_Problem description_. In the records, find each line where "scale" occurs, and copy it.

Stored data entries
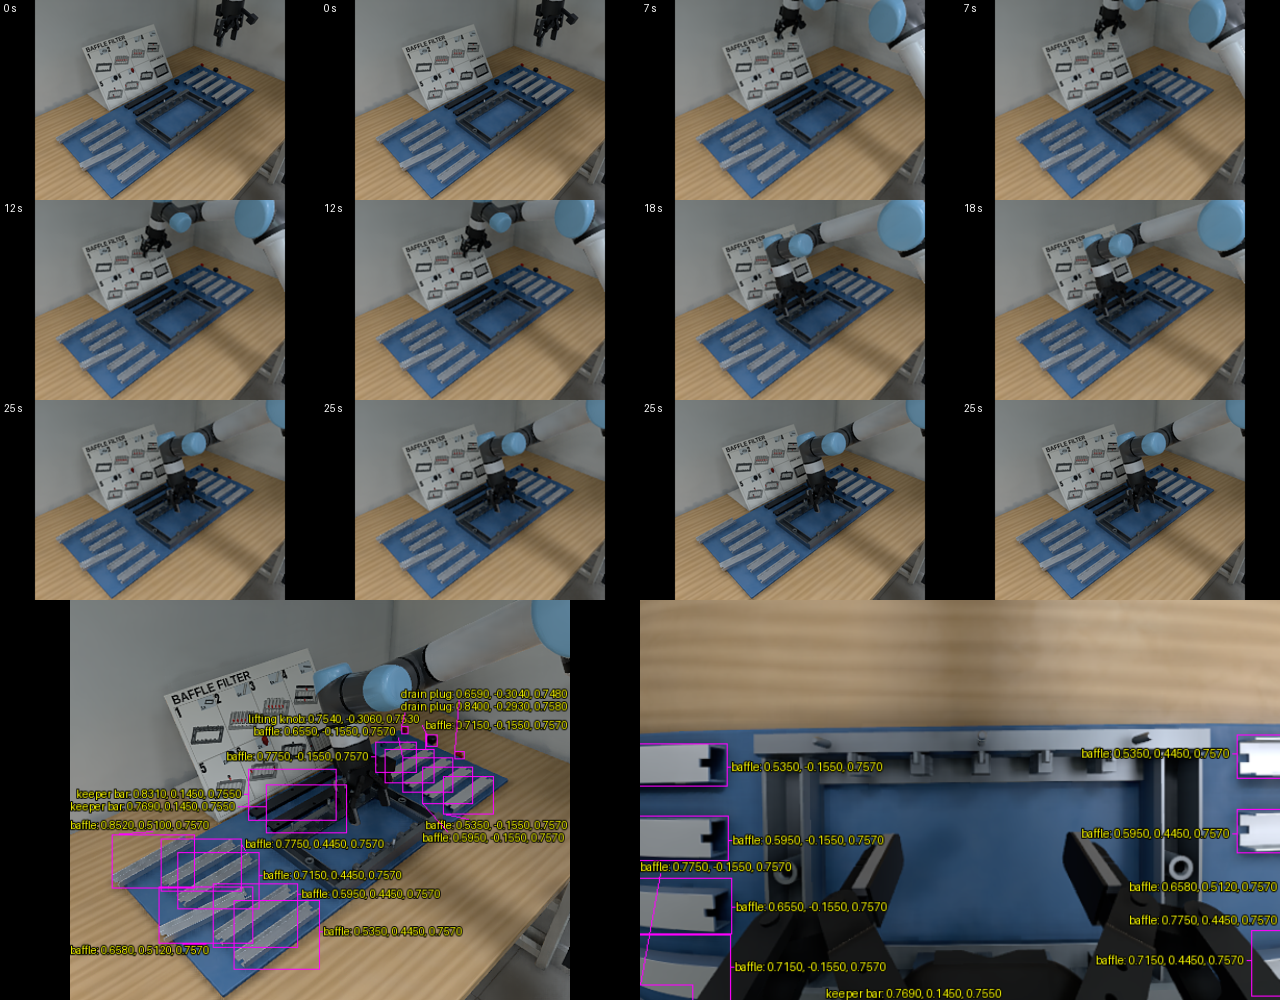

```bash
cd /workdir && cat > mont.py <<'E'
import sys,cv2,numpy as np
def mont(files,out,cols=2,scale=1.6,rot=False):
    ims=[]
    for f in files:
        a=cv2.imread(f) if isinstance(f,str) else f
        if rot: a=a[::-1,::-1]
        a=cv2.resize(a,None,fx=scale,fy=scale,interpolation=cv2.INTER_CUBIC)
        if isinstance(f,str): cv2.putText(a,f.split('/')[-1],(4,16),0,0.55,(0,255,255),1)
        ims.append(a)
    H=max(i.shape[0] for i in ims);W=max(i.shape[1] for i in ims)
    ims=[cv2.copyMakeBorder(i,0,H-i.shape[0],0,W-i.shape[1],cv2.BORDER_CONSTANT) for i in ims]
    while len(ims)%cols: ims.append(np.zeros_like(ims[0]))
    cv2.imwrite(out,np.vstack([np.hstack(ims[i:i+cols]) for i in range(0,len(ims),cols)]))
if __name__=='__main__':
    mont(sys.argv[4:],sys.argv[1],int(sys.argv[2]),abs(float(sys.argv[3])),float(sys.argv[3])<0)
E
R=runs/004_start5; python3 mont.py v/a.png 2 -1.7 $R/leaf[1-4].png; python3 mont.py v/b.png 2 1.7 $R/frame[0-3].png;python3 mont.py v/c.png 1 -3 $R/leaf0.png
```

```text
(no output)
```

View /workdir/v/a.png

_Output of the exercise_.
def mont(files,out,cols=2,scale=1.6,rot=False):
        a=cv2.resize(a,None,fx=scale,fy=scale,interpolation=cv2.INTER_CUBIC)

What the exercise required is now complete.